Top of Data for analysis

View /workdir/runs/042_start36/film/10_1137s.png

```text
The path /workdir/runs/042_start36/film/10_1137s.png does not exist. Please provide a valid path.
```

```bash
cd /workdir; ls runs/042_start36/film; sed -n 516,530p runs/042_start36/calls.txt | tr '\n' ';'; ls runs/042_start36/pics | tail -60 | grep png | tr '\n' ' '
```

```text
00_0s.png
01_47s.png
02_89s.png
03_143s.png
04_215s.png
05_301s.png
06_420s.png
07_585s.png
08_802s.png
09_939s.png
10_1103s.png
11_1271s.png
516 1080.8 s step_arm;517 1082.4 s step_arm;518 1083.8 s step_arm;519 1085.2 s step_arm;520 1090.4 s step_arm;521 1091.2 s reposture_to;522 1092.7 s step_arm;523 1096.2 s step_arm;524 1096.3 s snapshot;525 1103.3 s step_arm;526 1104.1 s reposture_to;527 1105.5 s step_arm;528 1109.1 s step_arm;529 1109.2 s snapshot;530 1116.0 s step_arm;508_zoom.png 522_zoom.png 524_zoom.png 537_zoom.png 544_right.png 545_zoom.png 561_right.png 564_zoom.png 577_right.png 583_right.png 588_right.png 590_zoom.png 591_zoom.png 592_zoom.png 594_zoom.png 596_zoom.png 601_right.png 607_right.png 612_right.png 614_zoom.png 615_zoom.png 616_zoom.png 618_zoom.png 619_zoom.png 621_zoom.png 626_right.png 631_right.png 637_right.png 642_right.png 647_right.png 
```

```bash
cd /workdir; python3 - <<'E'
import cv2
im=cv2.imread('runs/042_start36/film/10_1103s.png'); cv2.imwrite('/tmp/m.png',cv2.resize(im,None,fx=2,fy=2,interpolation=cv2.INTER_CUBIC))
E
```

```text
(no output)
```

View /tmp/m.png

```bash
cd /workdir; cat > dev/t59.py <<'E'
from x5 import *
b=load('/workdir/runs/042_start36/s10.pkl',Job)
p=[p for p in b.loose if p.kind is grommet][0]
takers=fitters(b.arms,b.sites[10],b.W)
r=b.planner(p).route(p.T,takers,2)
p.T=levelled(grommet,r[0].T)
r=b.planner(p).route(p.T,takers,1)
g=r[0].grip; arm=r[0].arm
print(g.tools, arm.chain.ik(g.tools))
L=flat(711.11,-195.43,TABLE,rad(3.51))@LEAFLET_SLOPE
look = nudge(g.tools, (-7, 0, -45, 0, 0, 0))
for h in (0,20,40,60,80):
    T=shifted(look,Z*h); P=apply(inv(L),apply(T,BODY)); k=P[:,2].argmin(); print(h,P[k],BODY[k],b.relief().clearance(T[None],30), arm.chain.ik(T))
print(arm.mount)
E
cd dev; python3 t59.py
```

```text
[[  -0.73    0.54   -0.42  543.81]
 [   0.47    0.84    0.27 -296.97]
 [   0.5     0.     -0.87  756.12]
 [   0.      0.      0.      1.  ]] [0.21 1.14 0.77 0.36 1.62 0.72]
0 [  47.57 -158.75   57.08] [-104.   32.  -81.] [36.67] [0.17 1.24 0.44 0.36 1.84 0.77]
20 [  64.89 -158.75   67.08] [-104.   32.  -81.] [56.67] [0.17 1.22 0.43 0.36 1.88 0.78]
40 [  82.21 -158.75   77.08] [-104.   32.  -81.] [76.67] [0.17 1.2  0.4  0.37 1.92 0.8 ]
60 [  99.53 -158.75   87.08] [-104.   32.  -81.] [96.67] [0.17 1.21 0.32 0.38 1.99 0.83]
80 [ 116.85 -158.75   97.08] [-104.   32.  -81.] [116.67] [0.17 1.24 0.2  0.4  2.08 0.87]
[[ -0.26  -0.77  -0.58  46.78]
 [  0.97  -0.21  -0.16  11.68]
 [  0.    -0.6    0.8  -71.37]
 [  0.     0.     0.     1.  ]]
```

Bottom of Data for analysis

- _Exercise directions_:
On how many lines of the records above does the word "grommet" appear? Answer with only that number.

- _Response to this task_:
2